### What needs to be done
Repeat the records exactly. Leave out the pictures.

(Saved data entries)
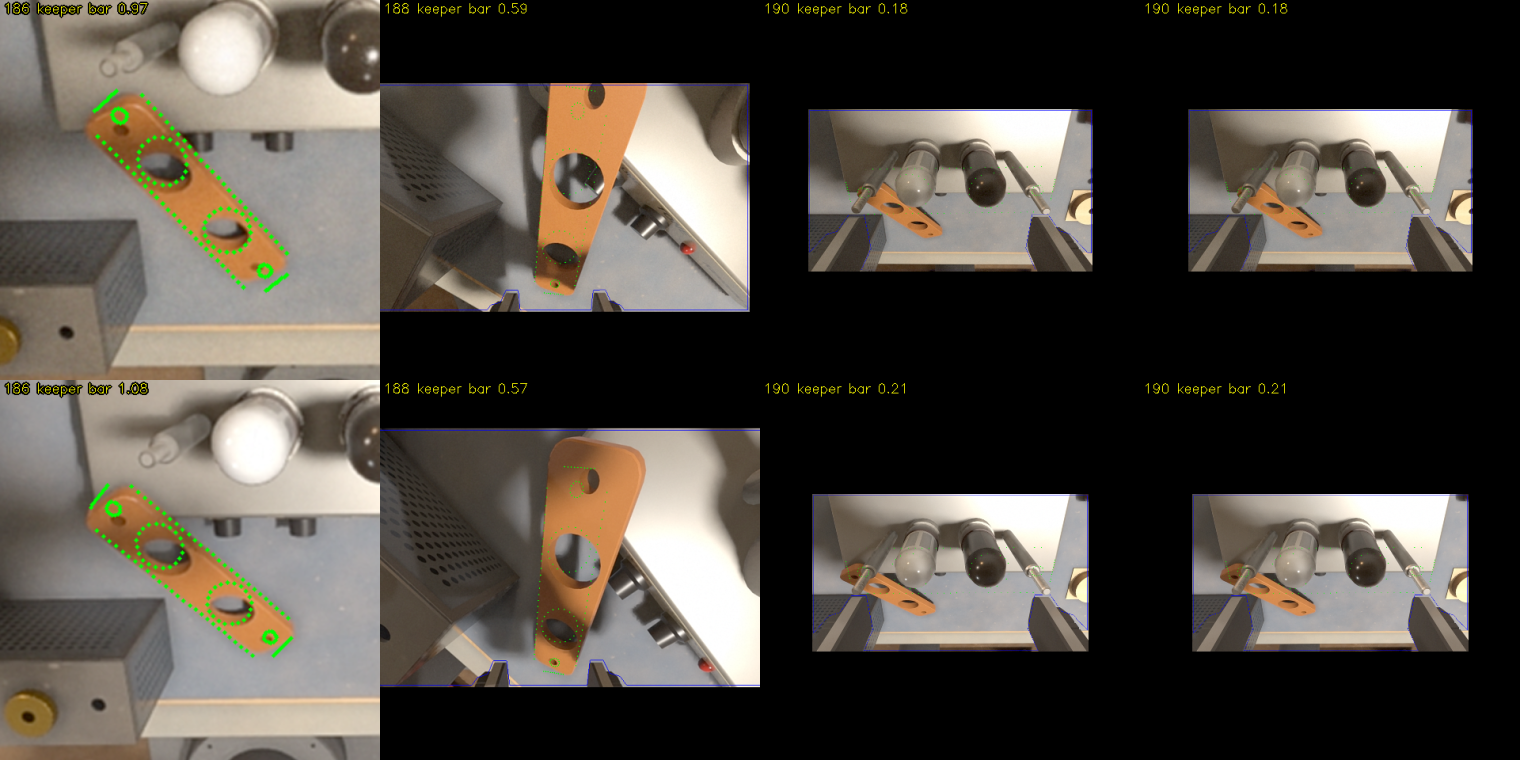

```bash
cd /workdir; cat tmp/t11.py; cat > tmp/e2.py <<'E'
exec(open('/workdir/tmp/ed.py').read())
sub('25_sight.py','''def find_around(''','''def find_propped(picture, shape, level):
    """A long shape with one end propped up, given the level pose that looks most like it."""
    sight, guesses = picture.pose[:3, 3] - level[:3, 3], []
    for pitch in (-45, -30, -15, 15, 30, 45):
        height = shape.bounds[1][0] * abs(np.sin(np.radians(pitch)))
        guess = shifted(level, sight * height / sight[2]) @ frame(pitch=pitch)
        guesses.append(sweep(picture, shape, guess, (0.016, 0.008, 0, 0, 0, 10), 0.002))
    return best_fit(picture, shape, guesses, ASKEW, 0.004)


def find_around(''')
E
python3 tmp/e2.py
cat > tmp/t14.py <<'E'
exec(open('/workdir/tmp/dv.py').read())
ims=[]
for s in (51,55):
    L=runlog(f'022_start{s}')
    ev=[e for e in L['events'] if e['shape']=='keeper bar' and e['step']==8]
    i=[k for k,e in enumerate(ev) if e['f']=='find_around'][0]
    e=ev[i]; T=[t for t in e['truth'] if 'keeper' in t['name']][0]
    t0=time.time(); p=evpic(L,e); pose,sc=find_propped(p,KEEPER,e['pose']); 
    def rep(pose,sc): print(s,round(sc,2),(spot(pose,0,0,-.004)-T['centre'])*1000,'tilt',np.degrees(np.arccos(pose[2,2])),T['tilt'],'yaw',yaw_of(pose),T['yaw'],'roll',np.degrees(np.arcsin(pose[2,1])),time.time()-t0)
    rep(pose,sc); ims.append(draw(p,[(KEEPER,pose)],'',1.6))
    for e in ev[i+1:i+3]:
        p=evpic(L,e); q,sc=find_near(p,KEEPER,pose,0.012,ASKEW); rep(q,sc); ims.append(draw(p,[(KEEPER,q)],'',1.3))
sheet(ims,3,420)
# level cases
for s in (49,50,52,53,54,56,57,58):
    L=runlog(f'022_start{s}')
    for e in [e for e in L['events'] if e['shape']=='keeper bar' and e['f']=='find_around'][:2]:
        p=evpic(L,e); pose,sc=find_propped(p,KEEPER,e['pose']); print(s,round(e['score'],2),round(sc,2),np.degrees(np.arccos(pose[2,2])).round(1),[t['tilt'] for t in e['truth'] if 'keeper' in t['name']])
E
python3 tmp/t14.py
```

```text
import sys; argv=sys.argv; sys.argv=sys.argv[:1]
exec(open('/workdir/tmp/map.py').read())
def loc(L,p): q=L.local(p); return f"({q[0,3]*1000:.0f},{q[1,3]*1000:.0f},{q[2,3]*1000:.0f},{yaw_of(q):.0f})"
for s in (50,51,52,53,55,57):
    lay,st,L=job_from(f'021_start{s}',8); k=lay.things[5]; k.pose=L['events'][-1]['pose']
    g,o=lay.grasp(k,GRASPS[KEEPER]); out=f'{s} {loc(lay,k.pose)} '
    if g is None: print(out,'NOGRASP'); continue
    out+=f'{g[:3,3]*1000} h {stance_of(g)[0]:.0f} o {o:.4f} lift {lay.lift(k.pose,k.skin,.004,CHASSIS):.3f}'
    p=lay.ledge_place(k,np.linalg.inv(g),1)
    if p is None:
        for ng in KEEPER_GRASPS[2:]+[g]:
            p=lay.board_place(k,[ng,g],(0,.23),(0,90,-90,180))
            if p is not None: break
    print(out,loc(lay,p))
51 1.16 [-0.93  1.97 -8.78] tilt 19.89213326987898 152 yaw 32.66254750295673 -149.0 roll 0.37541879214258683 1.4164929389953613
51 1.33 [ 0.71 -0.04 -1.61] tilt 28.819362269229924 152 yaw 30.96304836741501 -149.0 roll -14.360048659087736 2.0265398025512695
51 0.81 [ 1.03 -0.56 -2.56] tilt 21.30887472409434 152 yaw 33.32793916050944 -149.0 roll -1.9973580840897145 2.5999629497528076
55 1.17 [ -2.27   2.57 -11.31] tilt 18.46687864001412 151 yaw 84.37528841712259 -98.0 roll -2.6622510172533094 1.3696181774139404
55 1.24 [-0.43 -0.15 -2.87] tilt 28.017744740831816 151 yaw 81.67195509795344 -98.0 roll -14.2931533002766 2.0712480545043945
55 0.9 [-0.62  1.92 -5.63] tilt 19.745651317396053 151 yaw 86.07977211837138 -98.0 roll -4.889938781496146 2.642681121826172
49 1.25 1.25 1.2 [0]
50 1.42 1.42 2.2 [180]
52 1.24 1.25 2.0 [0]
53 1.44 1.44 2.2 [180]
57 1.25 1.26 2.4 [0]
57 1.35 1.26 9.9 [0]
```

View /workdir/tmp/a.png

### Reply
```bash
cd /workdir; cat tmp/t11.py; cat > tmp/e2.py <<'E'
exec(open('/workdir/tmp/ed.py').read())
sub('25_sight.py','''def find_around(''','''def find_propped(picture, shape, level):
    """A long shape with one end propped up, given the level pose that looks most like it."""
    sight, guesses = picture.pose[:3, 3] - level[:3, 3], []
    for pitch in (-45, -30, -15, 15, 30, 45):
        height = shape.bounds[1][0] * abs(np.sin(np.radians(pitch)))
        guess = shifted(level, sight * height / sight[2]) @ frame(pitch=pitch)
        guesses.append(sweep(picture, shape, guess, (0.016, 0.008, 0, 0, 0, 10), 0.002))
    return best_fit(picture, shape, guesses, ASKEW, 0.004)


def find_around(''')
E
python3 tmp/e2.py
cat > tmp/t14.py <<'E'
exec(open('/workdir/tmp/dv.py').read())
ims=[]
for s in (51,55):
    L=runlog(f'022_start{s}')
    ev=[e for e in L['events'] if e['shape']=='keeper bar' and e['step']==8]
    i=[k for k,e in enumerate(ev) if e['f']=='find_around'][0]
    e=ev[i]; T=[t for t in e['truth'] if 'keeper' in t['name']][0]
    t0=time.time(); p=evpic(L,e); pose,sc=find_propped(p,KEEPER,e['pose']); 
    def rep(pose,sc): print(s,round(sc,2),(spot(pose,0,0,-.004)-T['centre'])*1000,'tilt',np.degrees(np.arccos(pose[2,2])),T['tilt'],'yaw',yaw_of(pose),T['yaw'],'roll',np.degrees(np.arcsin(pose[2,1])),time.time()-t0)
    rep(pose,sc); ims.append(draw(p,[(KEEPER,pose)],'',1.6))
    for e in ev[i+1:i+3]:
        p=evpic(L,e); q,sc=find_near(p,KEEPER,pose,0.012,ASKEW); rep(q,sc); ims.append(draw(p,[(KEEPER,q)],'',1.3))
sheet(ims,3,420)
# level cases
for s in (49,50,52,53,54,56,57,58):
    L=runlog(f'022_start{s}')
    for e in [e for e in L['events'] if e['shape']=='keeper bar' and e['f']=='find_around'][:2]:
        p=evpic(L,e); pose,sc=find_propped(p,KEEPER,e['pose']); print(s,round(e['score'],2),round(sc,2),np.degrees(np.arccos(pose[2,2])).round(1),[t['tilt'] for t in e['truth'] if 'keeper' in t['name']])
E
python3 tmp/t14.py
```

```text
import sys; argv=sys.argv; sys.argv=sys.argv[:1]
exec(open('/workdir/tmp/map.py').read())
def loc(L,p): q=L.local(p); return f"({q[0,3]*1000:.0f},{q[1,3]*1000:.0f},{q[2,3]*1000:.0f},{yaw_of(q):.0f})"
for s in (50,51,52,53,55,57):
    lay,st,L=job_from(f'021_start{s}',8); k=lay.things[5]; k.pose=L['events'][-1]['pose']
    g,o=lay.grasp(k,GRASPS[KEEPER]); out=f'{s} {loc(lay,k.pose)} '
    if g is None: print(out,'NOGRASP'); continue
    out+=f'{g[:3,3]*1000} h {stance_of(g)[0]:.0f} o {o:.4f} lift {lay.lift(k.pose,k.skin,.004,CHASSIS):.3f}'
    p=lay.ledge_place(k,np.linalg.inv(g),1)
    if p is None:
        for ng in KEEPER_GRASPS[2:]+[g]:
            p=lay.board_place(k,[ng,g],(0,.23),(0,90,-90,180))
            if p is not None: break
    print(out,loc(lay,p))
51 1.16 [-0.93  1.97 -8.78] tilt 19.89213326987898 152 yaw 32.66254750295673 -149.0 roll 0.37541879214258683 1.4164929389953613
51 1.33 [ 0.71 -0.04 -1.61] tilt 28.819362269229924 152 yaw 30.96304836741501 -149.0 roll -14.360048659087736 2.0265398025512695
51 0.81 [ 1.03 -0.56 -2.56] tilt 21.30887472409434 152 yaw 33.32793916050944 -149.0 roll -1.9973580840897145 2.5999629497528076
55 1.17 [ -2.27   2.57 -11.31] tilt 18.46687864001412 151 yaw 84.37528841712259 -98.0 roll -2.6622510172533094 1.3696181774139404
55 1.24 [-0.43 -0.15 -2.87] tilt 28.017744740831816 151 yaw 81.67195509795344 -98.0 roll -14.2931533002766 2.0712480545043945
55 0.9 [-0.62  1.92 -5.63] tilt 19.745651317396053 151 yaw 86.07977211837138 -98.0 roll -4.889938781496146 2.642681121826172
49 1.25 1.25 1.2 [0]
50 1.42 1.42 2.2 [180]
52 1.24 1.25 2.0 [0]
53 1.44 1.44 2.2 [180]
57 1.25 1.26 2.4 [0]
57 1.35 1.26 9.9 [0]
```

View /workdir/tmp/a.png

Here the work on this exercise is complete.